蓝湛亲眼看着她跑着差点跌了一跤,默了默,望了一眼不远处屋檐下的牌匾上写着的“兰室”二字,站在四下无人的小道上脸上有些难得的浅淡笑意随后又被风吹的散了。
这是南边…
第二天一早,蓝深昨夜里摸黑脑子浆糊了还是怎么滴居然在从小长大的云深不知处迷了路,好不容易千辛万苦找到自己心爱的床,睡了没多久就被棒打鸳鸯。
绝望的被拎到仁室,边罚跪边打瞌睡,不让睡觉实在是一大酷刑,蓝深为之屈服。
来来回回路过的蓝氏子弟都见怪不怪了,能够惹得蓝先生大动肝火的也只有她了,对蓝深又跪在仁室门口早已习以为常,司空见惯了。
倒是有女弟子心生不忍,偷偷带了些糕点想塞给她。但这可是在蓝启仁的眼皮子底下,这可使不得,蓝深用眼神劝退她们,不想嚯嚯她们受累,殃及池鱼。况且昨天她确实做的过分了些,那揪大胡子可是她那个傲娇师父的宝贝心肝呢。
还是让他罚一罚顺顺气好了。
蓝深暗自叹气,终究是她一人扛下了所有。
从太阳上班跪到下班,春日里的晚风凉的很,直吹到骨子里去了,又一日未曾进食,蓝深简直是饥寒交迫,又累又困还饿。
直到一个弟子从仁室出来让她回去,蓝深才嫣儿吧唧地撑着地缓缓直起身,踉踉跄跄地游回去了。
虽然没过酉时尚有饭菜,可蓝深实在没余下什么力气再去寻后厨,顺着一路上的白色小花慢慢走回了她的竹苑,倒头就睡了过去。
翌日日上三竿,蓝深才起,双腿发软发酸膝盖处更是高高的肿了起来,不知道是不是蓝老头大发善心,今日没去学堂居然也没人来喊。
蓝深是个死要面子的,偏偏怕疼怕苦怕痛怕痒怕鬼,平时没与人触碰,她怕痒别人也无从得知。至于别的,蓝深就算在心里跳脚衣服里鸡皮疙瘩起了一身也硬是忍着,从不对他人表露出一丁点来,他人也只以为她天不怕地不怕是个混世魔王。

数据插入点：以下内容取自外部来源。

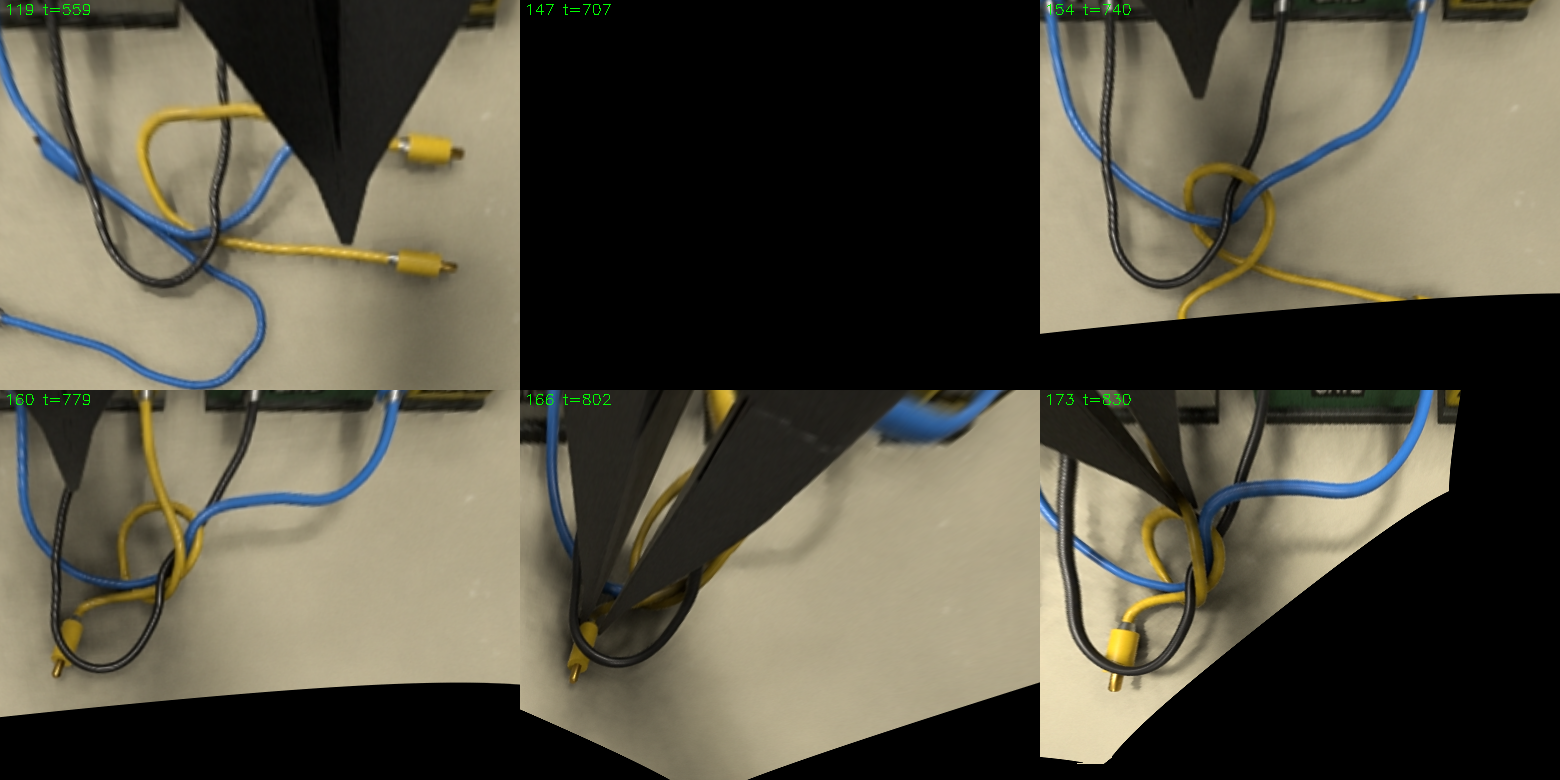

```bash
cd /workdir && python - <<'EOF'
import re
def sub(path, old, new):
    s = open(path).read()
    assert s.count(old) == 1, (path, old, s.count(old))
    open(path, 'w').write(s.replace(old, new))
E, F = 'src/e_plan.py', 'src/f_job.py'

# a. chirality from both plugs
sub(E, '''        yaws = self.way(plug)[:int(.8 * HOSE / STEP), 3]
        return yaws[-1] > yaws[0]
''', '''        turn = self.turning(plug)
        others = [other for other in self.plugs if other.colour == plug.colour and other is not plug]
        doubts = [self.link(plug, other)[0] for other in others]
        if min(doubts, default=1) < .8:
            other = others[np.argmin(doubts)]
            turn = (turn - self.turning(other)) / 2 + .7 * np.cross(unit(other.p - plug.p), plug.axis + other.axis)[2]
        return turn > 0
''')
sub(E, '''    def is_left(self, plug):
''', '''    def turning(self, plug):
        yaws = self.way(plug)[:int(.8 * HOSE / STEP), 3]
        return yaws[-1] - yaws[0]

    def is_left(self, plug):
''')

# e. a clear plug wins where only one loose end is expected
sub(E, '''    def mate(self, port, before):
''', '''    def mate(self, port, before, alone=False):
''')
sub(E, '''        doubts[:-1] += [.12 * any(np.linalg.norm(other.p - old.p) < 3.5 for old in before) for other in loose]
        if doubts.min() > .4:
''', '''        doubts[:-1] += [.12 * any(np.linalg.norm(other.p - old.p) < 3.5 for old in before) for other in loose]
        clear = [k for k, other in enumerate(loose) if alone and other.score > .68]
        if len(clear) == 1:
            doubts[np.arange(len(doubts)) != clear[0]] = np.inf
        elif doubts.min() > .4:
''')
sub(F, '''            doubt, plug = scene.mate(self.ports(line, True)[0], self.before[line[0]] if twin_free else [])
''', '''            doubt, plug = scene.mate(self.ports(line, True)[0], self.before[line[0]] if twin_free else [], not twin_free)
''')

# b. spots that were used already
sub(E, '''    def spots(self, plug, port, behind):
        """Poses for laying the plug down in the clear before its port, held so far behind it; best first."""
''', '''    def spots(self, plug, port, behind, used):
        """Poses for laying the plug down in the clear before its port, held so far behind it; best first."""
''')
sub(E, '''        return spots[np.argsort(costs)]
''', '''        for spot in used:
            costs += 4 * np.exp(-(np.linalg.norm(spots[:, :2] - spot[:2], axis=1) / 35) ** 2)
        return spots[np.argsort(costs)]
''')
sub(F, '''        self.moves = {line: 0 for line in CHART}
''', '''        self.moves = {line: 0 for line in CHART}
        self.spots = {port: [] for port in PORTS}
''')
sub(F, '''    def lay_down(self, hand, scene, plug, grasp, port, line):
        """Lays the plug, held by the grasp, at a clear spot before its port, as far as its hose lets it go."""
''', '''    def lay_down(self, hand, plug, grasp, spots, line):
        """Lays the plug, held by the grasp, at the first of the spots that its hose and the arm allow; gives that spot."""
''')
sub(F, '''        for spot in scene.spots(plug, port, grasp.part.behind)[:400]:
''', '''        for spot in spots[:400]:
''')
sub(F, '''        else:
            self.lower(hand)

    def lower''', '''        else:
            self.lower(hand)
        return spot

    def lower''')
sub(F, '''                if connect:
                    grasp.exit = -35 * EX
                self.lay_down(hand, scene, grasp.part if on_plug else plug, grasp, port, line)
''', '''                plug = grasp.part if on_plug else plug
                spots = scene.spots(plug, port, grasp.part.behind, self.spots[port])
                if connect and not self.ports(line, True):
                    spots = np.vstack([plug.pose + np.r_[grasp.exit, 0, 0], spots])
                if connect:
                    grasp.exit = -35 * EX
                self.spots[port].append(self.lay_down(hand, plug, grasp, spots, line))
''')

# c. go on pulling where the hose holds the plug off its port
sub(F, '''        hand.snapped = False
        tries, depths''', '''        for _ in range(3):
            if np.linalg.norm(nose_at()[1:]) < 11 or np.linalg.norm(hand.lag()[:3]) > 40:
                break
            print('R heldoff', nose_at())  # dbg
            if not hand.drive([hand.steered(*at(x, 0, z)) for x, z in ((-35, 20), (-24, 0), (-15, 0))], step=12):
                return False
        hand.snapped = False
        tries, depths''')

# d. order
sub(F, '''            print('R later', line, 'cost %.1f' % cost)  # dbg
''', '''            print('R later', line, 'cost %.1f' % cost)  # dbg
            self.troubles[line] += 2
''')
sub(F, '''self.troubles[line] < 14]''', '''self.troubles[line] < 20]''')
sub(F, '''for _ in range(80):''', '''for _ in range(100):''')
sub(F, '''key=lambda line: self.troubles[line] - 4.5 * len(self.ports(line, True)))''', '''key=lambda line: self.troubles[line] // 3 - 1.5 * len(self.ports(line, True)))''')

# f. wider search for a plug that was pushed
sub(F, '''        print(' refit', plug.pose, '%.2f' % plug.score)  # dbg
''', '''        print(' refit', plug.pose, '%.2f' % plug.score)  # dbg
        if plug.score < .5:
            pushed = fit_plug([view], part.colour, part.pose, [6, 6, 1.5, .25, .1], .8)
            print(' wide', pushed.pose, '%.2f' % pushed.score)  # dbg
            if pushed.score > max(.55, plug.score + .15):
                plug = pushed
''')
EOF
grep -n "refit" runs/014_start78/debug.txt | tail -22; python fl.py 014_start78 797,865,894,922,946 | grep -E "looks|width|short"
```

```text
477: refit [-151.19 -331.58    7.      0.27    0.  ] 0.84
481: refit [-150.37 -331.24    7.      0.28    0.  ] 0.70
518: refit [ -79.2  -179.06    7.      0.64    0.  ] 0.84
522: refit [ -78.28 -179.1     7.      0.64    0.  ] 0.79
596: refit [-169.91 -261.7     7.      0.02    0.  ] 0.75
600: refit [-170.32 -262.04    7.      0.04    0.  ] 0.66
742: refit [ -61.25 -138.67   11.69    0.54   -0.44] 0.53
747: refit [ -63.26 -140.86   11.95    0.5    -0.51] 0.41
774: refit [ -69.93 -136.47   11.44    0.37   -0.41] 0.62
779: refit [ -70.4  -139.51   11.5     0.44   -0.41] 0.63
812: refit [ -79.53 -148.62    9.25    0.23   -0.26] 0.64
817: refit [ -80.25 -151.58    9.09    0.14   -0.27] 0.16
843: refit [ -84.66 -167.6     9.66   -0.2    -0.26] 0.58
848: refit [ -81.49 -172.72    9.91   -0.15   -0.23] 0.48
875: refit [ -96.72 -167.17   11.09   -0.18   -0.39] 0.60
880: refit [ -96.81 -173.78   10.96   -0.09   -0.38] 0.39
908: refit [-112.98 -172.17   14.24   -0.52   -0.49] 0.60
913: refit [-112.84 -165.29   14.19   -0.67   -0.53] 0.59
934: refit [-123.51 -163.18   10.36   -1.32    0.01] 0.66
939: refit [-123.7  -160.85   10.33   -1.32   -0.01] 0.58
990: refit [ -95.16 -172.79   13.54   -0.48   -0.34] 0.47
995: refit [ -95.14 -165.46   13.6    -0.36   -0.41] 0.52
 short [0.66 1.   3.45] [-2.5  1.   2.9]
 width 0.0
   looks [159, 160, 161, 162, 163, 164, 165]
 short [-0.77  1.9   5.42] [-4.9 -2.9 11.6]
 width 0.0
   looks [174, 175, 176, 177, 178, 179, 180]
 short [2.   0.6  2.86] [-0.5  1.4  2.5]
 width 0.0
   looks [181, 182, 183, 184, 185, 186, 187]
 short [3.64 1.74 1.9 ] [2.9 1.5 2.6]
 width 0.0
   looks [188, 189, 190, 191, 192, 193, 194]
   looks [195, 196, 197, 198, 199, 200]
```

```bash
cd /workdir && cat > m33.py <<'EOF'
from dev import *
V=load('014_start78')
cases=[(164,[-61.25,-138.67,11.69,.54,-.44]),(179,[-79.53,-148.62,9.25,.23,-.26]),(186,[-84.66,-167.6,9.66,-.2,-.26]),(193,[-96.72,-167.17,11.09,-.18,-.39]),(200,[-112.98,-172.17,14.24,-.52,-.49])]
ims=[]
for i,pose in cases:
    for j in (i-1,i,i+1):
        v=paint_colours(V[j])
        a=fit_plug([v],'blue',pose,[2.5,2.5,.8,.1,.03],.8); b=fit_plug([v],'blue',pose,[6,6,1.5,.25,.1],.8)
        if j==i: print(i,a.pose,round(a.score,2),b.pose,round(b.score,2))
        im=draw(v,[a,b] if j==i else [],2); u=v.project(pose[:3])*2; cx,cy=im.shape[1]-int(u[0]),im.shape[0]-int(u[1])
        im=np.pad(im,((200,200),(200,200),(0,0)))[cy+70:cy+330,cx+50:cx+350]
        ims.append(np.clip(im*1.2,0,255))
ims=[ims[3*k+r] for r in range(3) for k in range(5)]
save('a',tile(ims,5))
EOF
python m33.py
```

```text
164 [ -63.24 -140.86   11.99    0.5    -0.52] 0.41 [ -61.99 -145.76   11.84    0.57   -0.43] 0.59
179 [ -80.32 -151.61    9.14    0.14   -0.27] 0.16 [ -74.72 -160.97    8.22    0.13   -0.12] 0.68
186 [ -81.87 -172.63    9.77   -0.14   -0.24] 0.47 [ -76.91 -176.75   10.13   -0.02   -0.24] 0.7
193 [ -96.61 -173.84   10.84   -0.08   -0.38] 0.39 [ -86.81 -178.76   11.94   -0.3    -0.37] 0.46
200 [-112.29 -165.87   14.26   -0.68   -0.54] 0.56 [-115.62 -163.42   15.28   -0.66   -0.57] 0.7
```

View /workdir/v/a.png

如今四下无人,蓝深疼的龇牙咧嘴直咋呼,一步一瘸慢慢挪到桌前坐下倒水喝,喉咙发紧,几杯水下肚也没缓和。
脱力一趴,看见桌子上有一瓶伤药,疑惑着,“蓝老头今日怎的如此好心派人给我送药?”
不过不用白不用。
上了药感觉好多了,晃晃悠悠往兰室走去,弟子们正在晨读,活体家规蓝湛在台上监督,看见蓝深进来皱着眉瞪了她一眼。
蓝深心里发虚,不敢看他,垂头坐在位置上只觉得脑袋发昏,书上写的都是浆糊,耳里听到的也都嗡嗡作响。
蓝启仁进来看见蓝深规规矩矩的坐在座上心下诧异,他已经准备给她放一天假,昨日罚的有些重了。这丫头怎的如何捣乱脑子灵光,平时却如此死脑筋,没叫她过来倒是自己来了。
心理活动丰富,但是鲜有表情大概是蓝氏的特色,蓝湛对蓝启仁作揖后到座上,两人皆是面无表情礼仪到位。只是二人看着蓝深撑着脑袋昏昏欲睡脸色苍白的样子,眉毛都快打结了。
“砰!”
蓝深尽力睁开眼睛,只觉得世界都在转,前座一个蓝湛变成好几个蓝湛,这可了得!心想一个我都受不了这好几个岂不是要了我的命!往前一栽头磕案桌上,晕了过去。
蓝启仁坐在台上脑袋突突的,好不人放心,“忘机,你且送思故回去吧。”
“是,叔父。”蓝湛伸手打算扶着蓝深只觉得摸到了一团火,之前脸色苍白的蓝深现下脸上冒着不正常的红晕,顾不得男女有别探了探蓝深的额头,竟是发烧了。
蓝湛一把将烧的快昏了的蓝深拦腰抱起,疾步出了兰室往竹苑去了。
众弟子只觉得一阵风一样的吹过,人就不见了。蓝启仁墨色眼眸盯着二人离开的方向神色莫名,望了眼蓝忘机离开的空座,轻咳一声开始讲课。